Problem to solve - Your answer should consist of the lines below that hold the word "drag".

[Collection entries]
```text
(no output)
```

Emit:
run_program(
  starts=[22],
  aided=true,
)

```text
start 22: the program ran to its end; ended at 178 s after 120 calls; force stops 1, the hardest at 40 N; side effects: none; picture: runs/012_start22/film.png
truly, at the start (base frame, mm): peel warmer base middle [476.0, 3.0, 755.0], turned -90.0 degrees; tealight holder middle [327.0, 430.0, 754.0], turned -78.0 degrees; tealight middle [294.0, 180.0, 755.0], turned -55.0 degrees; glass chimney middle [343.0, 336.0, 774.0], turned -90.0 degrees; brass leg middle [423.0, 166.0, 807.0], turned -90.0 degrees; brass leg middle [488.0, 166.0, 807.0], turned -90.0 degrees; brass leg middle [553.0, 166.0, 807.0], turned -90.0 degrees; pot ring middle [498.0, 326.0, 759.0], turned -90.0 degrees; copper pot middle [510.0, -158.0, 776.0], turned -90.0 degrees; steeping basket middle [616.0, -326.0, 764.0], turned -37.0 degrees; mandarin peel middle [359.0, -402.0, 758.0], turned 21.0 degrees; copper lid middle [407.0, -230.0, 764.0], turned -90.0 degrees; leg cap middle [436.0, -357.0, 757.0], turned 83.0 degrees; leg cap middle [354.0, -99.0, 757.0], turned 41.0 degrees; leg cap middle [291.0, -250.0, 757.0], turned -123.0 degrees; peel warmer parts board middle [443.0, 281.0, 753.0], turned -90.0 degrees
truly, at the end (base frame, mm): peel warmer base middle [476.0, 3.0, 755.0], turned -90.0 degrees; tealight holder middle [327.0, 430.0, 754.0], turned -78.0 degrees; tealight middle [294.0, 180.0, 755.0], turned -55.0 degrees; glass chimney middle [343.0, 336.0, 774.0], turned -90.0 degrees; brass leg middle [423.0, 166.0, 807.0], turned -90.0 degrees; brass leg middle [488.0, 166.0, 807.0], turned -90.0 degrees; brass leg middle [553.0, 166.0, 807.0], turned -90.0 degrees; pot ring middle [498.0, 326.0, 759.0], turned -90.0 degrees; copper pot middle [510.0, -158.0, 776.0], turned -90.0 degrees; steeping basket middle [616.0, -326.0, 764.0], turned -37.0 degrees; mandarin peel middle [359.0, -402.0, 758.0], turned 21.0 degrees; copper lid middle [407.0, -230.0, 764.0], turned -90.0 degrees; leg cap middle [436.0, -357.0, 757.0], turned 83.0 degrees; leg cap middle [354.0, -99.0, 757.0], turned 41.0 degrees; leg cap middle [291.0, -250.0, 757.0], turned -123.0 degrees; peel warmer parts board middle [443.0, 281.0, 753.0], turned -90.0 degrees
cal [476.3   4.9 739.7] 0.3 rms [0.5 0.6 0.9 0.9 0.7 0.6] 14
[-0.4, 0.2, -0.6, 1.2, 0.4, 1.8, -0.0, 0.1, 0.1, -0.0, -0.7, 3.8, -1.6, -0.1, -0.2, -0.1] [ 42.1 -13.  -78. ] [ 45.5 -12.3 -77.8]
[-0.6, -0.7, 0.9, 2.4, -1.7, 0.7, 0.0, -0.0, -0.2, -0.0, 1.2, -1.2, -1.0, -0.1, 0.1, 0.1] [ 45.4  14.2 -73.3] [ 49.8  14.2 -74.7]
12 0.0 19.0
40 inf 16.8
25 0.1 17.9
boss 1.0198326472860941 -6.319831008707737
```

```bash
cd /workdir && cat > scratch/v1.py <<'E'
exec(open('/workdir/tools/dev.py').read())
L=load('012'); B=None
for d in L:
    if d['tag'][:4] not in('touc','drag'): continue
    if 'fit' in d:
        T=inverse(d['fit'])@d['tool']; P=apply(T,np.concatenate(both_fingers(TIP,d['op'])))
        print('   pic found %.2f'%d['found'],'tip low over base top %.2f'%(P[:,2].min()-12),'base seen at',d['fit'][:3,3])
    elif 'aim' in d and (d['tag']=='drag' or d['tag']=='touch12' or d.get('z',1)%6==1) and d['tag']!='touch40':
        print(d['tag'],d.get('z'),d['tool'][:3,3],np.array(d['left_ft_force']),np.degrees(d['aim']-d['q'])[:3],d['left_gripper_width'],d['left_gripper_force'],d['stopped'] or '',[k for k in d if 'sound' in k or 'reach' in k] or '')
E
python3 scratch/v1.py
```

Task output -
    if d['tag'][:4] not in('touc','drag'): continue
    elif 'aim' in d and (d['tag']=='drag' or d['tag']=='touch12' or d.get('z',1)%6==1) and d['tag']!='touch40':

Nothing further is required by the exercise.